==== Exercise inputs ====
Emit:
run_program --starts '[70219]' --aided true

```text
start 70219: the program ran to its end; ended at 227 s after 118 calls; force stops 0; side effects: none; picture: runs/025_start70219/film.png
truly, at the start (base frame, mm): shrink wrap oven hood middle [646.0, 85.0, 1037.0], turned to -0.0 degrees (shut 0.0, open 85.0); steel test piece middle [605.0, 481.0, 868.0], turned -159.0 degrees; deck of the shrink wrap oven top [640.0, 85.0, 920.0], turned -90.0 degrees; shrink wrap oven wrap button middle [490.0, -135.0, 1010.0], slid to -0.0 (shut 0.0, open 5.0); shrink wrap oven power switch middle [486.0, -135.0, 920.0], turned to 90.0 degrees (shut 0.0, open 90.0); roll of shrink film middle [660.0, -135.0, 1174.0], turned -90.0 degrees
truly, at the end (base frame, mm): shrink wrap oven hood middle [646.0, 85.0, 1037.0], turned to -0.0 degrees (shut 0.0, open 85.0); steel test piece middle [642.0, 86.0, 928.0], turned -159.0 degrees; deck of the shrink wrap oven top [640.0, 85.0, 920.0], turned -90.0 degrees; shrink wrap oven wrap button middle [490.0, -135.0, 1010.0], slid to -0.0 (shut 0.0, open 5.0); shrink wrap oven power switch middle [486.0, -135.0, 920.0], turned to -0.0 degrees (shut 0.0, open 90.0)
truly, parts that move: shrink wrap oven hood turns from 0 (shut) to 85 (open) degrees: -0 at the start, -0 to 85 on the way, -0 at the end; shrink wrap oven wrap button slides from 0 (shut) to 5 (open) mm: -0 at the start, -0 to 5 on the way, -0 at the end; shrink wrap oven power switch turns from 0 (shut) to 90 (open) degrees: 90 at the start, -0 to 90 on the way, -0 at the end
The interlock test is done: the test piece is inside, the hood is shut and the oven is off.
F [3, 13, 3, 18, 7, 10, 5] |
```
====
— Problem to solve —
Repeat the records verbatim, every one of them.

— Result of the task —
Emit:
run_program --starts '[70219]' --aided true

```text
start 70219: the program ran to its end; ended at 227 s after 118 calls; force stops 0; side effects: none; picture: runs/025_start70219/film.png
truly, at the start (base frame, mm): shrink wrap oven hood middle [646.0, 85.0, 1037.0], turned to -0.0 degrees (shut 0.0, open 85.0); steel test piece middle [605.0, 481.0, 868.0], turned -159.0 degrees; deck of the shrink wrap oven top [640.0, 85.0, 920.0], turned -90.0 degrees; shrink wrap oven wrap button middle [490.0, -135.0, 1010.0], slid to -0.0 (shut 0.0, open 5.0); shrink wrap oven power switch middle [486.0, -135.0, 920.0], turned to 90.0 degrees (shut 0.0, open 90.0); roll of shrink film middle [660.0, -135.0, 1174.0], turned -90.0 degrees
truly, at the end (base frame, mm): shrink wrap oven hood middle [646.0, 85.0, 1037.0], turned to -0.0 degrees (shut 0.0, open 85.0); steel test piece middle [642.0, 86.0, 928.0], turned -159.0 degrees; deck of the shrink wrap oven top [640.0, 85.0, 920.0], turned -90.0 degrees; shrink wrap oven wrap button middle [490.0, -135.0, 1010.0], slid to -0.0 (shut 0.0, open 5.0); shrink wrap oven power switch middle [486.0, -135.0, 920.0], turned to -0.0 degrees (shut 0.0, open 90.0)
truly, parts that move: shrink wrap oven hood turns from 0 (shut) to 85 (open) degrees: -0 at the start, -0 to 85 on the way, -0 at the end; shrink wrap oven wrap button slides from 0 (shut) to 5 (open) mm: -0 at the start, -0 to 5 on the way, -0 at the end; shrink wrap oven power switch turns from 0 (shut) to 90 (open) degrees: 90 at the start, -0 to 90 on the way, -0 at the end
The interlock test is done: the test piece is inside, the hood is shut and the oven is off.
F [3, 13, 3, 18, 7, 10, 5] |
```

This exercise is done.